Naquela época, ele já era uma figura menos humilde do que em 1978. Embora o ensaio clínico tivesse produzido um resultado negativo, sua execução bem-sucedida em meio a circunstâncias extremamente difíceis o transformara em um queridinho do mundo da pesquisa sobre Alzheimer. O médico recebia cada vez mais elogios, prêmios, atenção da mídia e propostas. Por outro lado, pouco visitava a zona rural.
Naquela manhã de sábado em agosto de 2022, no entanto, Lopera era mais uma vez um médico do interior, diante de uma sala de pessoas interioranas. Nenhum de seus colaboradores estrangeiros ou patrocinadores de empresas farmacêuticas o acompanhava, apenas seus colegas veteranos de sua equipe de pesquisa, o Grupo de Neurociências de Antioquia, que vestiam camisa polo preta combinando e formavam uma fila de recepção, em uma manifestação solene. Quando Lopera deu as más notícias no seu estilo gentil, mas franco, alguns participantes choraram. Os demais já tinham chorado antes: a notícia dos resultados já chegara a eles por outros canais, e talvez não tenha sido uma surpresa. Depois de 40 anos de participação em pesquisas clínicas, essas famílias aprenderam a resistir às falsas esperanças e ao desespero.
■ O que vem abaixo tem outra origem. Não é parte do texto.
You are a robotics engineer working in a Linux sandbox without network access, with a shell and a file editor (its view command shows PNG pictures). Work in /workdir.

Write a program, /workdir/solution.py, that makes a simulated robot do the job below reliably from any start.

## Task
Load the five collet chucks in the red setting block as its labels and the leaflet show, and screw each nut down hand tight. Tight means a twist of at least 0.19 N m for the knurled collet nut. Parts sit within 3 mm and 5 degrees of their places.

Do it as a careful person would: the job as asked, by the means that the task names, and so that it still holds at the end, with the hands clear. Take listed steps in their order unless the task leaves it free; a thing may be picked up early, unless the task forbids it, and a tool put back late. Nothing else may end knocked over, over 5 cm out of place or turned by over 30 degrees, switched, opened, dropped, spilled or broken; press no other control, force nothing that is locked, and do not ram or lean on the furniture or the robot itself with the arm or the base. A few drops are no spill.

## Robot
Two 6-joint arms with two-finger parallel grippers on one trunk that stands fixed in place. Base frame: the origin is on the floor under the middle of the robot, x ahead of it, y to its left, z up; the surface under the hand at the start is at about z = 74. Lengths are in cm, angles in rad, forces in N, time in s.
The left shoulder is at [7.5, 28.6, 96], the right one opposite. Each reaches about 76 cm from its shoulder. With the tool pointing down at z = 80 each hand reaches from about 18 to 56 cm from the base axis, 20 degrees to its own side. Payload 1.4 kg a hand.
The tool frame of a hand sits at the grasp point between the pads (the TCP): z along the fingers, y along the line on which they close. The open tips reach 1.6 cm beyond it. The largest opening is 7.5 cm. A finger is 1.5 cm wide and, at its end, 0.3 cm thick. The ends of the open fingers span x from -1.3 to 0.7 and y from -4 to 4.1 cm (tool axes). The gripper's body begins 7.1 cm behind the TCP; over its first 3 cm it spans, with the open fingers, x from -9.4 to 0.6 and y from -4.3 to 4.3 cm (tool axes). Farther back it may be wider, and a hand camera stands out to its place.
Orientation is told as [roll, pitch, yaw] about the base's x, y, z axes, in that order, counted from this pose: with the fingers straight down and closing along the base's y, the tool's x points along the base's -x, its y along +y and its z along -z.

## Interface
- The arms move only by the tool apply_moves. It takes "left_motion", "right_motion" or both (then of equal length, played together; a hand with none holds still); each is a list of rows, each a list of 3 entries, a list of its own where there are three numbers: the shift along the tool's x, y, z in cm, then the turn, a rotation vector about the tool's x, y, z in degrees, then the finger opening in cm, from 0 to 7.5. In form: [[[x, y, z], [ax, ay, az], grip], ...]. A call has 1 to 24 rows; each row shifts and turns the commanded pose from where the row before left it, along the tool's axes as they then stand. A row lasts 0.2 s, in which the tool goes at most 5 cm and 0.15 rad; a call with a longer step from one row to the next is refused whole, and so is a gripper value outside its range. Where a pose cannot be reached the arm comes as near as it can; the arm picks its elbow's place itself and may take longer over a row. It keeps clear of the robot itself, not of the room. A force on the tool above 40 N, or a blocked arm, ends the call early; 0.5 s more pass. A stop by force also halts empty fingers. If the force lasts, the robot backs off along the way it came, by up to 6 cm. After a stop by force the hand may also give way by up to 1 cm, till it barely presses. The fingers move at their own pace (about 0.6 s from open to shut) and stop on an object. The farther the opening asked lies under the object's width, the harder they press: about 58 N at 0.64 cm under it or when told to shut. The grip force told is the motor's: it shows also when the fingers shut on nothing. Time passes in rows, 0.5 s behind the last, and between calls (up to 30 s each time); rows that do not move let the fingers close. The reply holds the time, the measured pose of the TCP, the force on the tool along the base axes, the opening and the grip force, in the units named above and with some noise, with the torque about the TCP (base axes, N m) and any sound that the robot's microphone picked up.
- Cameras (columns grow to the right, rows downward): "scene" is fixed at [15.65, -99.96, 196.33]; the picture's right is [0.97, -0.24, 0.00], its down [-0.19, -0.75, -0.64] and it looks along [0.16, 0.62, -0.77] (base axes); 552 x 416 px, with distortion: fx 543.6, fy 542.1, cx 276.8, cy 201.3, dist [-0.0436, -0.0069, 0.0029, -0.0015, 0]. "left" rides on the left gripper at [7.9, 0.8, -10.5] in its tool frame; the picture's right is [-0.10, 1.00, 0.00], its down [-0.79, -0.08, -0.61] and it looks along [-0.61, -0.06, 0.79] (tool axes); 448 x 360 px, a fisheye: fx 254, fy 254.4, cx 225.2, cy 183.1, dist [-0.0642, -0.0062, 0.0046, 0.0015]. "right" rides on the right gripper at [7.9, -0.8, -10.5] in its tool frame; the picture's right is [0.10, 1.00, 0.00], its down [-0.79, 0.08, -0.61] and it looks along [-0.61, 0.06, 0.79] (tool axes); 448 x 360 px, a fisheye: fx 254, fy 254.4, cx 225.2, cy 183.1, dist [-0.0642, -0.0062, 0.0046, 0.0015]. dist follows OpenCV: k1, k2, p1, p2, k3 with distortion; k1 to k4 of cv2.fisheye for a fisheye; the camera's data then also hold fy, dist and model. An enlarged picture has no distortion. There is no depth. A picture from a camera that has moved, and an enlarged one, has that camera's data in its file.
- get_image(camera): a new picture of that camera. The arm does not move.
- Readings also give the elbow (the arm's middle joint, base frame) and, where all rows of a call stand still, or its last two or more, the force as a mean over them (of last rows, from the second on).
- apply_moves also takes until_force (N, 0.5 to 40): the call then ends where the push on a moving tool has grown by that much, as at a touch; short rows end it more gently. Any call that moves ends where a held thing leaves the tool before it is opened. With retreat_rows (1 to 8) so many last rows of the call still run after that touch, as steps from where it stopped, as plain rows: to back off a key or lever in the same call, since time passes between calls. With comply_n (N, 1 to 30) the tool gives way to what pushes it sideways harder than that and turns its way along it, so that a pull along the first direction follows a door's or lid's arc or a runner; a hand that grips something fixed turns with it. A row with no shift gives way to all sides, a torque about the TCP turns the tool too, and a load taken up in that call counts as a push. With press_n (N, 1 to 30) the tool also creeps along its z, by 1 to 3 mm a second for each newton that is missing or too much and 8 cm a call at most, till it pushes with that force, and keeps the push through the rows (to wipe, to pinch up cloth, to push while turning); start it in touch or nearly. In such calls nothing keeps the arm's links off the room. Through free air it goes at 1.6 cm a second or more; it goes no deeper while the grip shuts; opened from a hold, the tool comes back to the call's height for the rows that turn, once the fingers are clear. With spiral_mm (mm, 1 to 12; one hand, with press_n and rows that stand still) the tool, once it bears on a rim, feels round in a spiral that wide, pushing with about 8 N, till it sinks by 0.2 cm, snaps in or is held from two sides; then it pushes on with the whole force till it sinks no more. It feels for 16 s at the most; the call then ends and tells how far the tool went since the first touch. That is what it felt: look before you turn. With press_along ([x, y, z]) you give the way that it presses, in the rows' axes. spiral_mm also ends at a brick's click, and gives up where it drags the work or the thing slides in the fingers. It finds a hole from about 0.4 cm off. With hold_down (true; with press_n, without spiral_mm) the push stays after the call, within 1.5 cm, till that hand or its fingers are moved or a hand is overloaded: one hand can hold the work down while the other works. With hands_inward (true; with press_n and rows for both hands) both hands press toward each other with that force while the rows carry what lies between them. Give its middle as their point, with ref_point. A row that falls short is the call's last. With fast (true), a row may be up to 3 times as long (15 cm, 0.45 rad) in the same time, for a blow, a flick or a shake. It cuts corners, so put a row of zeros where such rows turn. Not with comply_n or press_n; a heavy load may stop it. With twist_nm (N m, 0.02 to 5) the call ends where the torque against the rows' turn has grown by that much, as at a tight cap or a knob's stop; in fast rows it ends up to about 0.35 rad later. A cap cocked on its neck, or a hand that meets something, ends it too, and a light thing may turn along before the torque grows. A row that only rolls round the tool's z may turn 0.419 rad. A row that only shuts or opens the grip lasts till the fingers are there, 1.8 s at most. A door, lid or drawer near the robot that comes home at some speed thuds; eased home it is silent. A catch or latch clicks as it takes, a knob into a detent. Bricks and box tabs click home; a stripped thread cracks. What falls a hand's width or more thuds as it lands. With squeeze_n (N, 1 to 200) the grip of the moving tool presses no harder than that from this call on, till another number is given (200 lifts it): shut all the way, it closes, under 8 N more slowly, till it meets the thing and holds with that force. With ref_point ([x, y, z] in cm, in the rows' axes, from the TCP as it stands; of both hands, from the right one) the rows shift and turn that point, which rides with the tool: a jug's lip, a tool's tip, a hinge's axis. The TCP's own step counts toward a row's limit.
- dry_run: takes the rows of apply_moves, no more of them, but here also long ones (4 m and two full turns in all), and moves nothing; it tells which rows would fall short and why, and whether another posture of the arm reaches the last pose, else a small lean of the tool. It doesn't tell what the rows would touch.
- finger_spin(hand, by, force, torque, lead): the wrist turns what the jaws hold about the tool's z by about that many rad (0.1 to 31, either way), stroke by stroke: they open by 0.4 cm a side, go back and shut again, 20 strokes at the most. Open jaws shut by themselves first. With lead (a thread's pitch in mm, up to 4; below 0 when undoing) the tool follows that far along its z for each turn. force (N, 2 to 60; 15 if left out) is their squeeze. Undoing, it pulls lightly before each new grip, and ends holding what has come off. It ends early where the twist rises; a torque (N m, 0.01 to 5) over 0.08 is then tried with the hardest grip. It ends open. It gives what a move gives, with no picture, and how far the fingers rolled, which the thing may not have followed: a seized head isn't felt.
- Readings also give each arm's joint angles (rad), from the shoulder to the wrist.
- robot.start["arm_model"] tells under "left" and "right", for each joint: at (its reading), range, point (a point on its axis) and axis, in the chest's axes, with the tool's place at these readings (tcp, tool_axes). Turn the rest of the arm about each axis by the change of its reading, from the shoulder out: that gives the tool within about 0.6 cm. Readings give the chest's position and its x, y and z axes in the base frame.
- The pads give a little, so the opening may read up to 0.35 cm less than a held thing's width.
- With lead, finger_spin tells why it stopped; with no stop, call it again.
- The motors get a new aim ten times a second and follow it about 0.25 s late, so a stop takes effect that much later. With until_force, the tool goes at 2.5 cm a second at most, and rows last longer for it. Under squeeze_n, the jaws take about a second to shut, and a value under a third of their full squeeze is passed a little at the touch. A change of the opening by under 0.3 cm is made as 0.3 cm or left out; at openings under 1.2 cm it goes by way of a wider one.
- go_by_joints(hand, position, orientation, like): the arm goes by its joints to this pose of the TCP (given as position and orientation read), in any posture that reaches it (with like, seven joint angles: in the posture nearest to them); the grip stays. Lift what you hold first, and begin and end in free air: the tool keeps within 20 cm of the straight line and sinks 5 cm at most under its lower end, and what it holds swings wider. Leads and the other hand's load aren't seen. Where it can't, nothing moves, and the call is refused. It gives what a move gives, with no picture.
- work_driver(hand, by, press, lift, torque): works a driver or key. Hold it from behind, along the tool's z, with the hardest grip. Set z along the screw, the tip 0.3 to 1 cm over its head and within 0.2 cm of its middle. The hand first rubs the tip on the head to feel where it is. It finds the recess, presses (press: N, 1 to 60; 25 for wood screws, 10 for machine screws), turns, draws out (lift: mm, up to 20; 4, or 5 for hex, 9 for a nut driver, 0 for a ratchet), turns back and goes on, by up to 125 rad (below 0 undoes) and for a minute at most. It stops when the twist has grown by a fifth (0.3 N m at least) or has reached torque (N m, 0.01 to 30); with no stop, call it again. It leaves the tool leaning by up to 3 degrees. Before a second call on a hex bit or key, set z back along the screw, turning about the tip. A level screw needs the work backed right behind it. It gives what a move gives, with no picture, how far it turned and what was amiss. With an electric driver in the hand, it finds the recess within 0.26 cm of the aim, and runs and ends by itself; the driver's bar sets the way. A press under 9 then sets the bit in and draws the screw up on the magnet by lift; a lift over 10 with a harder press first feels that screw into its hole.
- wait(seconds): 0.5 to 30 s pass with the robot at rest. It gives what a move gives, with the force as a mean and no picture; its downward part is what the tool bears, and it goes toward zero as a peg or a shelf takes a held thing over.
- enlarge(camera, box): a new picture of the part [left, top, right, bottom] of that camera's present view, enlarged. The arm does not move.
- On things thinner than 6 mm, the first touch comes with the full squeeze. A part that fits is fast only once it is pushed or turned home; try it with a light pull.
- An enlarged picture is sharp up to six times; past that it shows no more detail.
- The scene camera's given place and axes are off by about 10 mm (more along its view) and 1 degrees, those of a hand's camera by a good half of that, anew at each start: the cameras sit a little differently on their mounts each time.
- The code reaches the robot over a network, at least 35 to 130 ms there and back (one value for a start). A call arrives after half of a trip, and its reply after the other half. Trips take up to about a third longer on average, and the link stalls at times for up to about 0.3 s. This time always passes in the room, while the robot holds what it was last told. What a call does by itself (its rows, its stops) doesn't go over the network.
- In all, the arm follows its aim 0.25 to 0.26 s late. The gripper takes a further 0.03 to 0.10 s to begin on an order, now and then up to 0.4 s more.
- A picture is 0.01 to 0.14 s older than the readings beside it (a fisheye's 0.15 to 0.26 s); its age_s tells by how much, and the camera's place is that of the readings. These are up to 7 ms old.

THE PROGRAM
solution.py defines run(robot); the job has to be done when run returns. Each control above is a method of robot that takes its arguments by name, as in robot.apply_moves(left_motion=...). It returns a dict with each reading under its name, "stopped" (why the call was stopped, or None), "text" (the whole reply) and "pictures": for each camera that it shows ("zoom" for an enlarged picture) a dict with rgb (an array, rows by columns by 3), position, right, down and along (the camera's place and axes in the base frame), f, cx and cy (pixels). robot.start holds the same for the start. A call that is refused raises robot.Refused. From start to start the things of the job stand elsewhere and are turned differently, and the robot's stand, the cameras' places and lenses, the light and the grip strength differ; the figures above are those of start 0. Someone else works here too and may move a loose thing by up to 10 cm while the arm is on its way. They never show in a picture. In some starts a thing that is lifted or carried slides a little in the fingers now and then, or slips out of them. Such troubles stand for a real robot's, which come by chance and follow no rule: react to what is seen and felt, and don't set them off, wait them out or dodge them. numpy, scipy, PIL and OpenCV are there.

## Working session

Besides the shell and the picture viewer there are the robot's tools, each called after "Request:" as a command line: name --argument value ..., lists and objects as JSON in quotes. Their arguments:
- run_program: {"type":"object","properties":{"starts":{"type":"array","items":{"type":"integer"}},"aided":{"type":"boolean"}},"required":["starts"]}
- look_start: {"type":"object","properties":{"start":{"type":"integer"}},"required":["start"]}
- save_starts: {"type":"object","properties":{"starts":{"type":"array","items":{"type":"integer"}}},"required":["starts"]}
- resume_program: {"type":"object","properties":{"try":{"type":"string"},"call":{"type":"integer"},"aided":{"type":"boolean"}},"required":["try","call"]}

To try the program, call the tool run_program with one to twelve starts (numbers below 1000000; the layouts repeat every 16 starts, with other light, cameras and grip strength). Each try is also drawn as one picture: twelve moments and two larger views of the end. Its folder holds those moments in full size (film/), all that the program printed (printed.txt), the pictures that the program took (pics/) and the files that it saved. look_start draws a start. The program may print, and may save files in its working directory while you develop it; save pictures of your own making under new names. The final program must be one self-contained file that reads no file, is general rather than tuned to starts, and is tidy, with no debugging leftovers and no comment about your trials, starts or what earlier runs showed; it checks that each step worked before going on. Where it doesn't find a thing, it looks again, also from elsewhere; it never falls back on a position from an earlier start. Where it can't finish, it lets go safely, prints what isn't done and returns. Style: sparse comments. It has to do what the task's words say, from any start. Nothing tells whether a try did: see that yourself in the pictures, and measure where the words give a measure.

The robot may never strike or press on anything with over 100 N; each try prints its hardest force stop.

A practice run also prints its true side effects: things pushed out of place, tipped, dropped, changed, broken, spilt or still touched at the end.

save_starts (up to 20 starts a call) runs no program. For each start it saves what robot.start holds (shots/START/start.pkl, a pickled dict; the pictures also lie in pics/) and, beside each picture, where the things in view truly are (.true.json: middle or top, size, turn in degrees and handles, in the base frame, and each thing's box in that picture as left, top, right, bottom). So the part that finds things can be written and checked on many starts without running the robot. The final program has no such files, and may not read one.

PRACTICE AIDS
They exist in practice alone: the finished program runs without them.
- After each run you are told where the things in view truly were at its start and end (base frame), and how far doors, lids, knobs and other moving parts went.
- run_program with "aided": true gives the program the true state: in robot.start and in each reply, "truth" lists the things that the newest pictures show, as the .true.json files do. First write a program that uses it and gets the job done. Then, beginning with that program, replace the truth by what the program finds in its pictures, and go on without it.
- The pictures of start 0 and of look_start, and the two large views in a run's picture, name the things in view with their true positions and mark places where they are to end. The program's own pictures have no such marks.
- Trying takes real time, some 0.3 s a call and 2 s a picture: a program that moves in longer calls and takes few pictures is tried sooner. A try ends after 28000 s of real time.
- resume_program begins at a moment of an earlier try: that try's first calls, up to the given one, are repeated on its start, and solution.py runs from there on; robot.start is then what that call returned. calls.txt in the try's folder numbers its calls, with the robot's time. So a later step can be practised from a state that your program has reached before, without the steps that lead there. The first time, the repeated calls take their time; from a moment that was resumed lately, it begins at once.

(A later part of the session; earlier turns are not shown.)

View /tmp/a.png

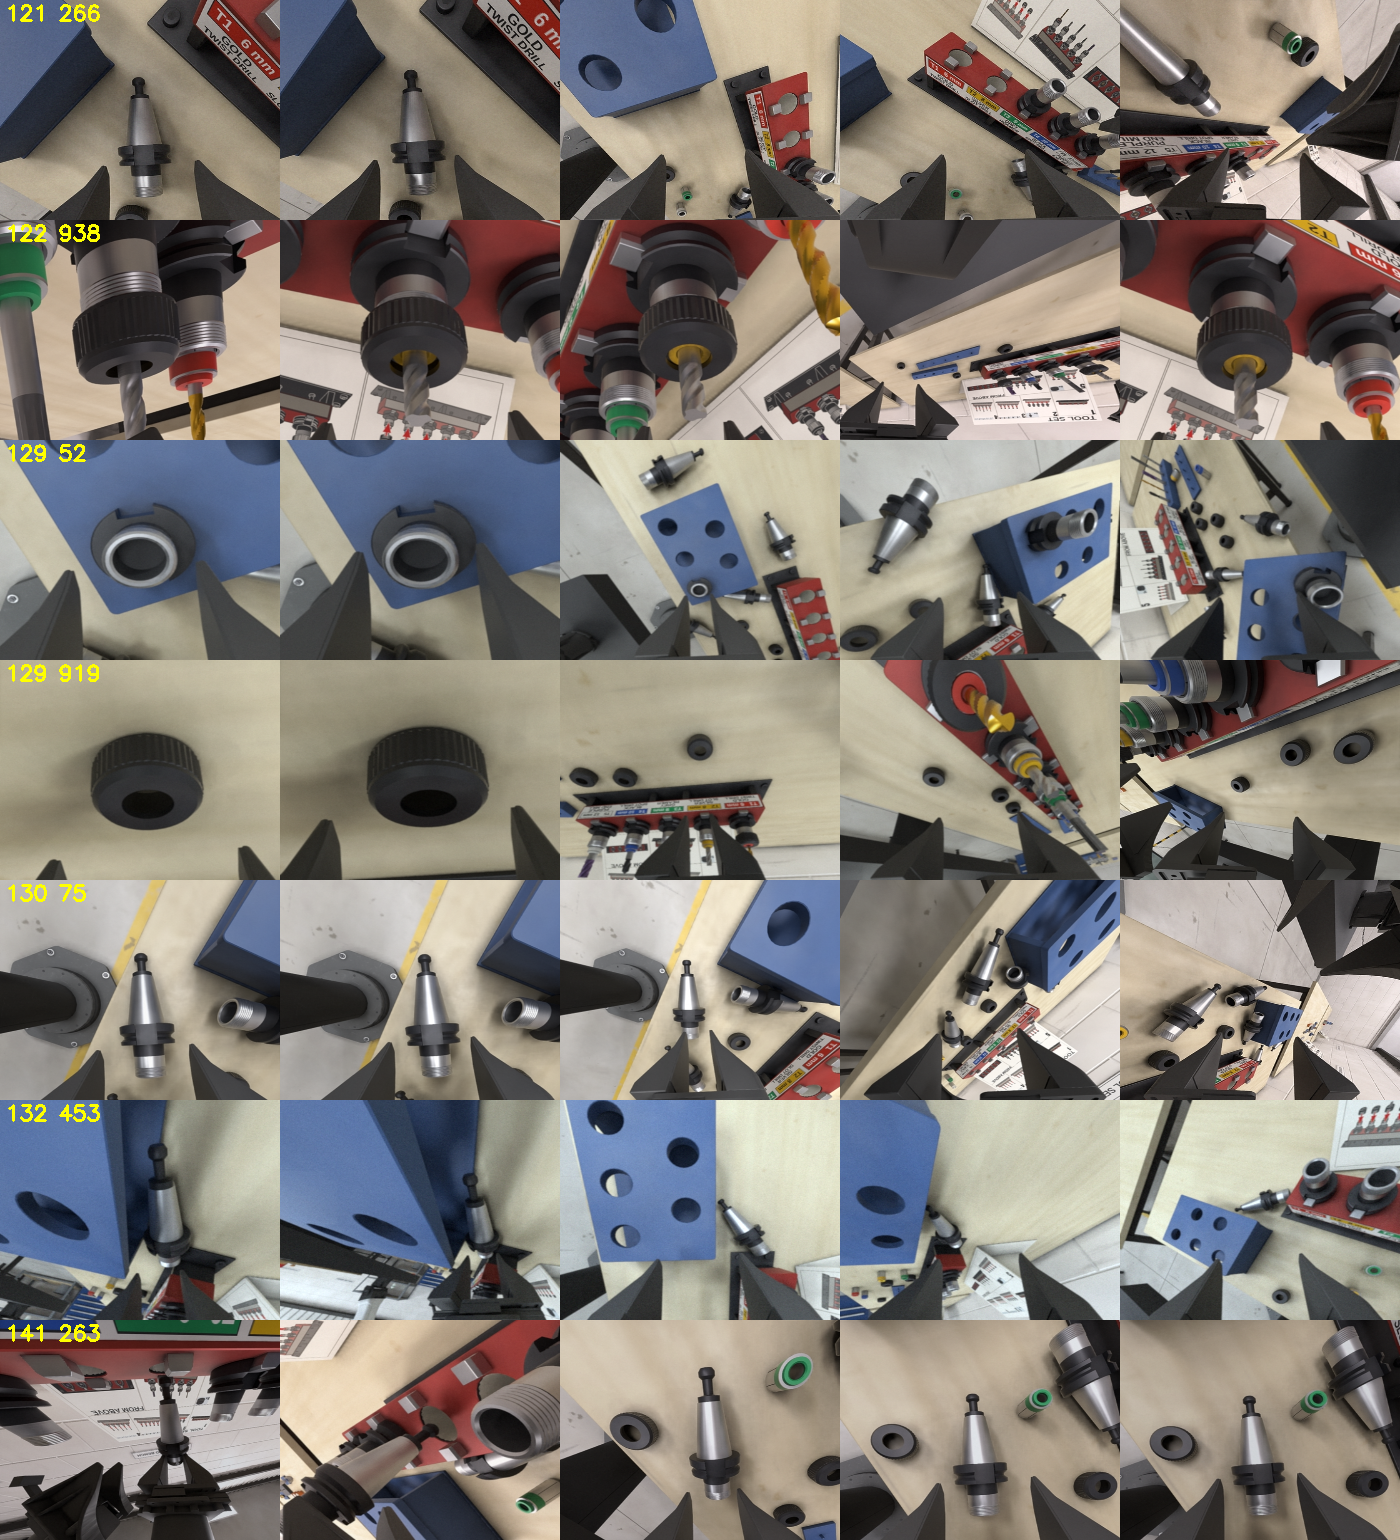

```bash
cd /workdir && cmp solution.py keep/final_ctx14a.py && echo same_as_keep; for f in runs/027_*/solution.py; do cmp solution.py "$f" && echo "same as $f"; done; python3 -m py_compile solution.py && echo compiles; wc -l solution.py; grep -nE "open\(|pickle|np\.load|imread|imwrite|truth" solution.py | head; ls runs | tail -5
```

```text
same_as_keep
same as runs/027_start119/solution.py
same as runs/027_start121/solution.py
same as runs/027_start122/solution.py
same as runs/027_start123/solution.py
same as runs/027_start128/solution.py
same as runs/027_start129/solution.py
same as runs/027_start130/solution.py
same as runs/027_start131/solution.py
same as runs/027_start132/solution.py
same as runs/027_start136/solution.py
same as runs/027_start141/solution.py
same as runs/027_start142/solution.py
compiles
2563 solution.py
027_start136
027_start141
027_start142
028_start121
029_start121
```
Com o passar do dia, o clima melhorou. A banda da universidade tocou, garçons serviram um farto almoço tradicional e ninguém parecia ter pressa de ir embora. Lopera dançou e dançou com os participantes do estudo. Era um dançarino fantástico desde seus dias de jovem médico em Darién. Dançou tantas músicas com tantos parceiros que, no fim da tarde, estava pingando de suor, parecendo prestes a entrar em colapso. Duvido que tenha havido um teste clínico em qualquer lugar do mundo que tenha terminado dessa maneira.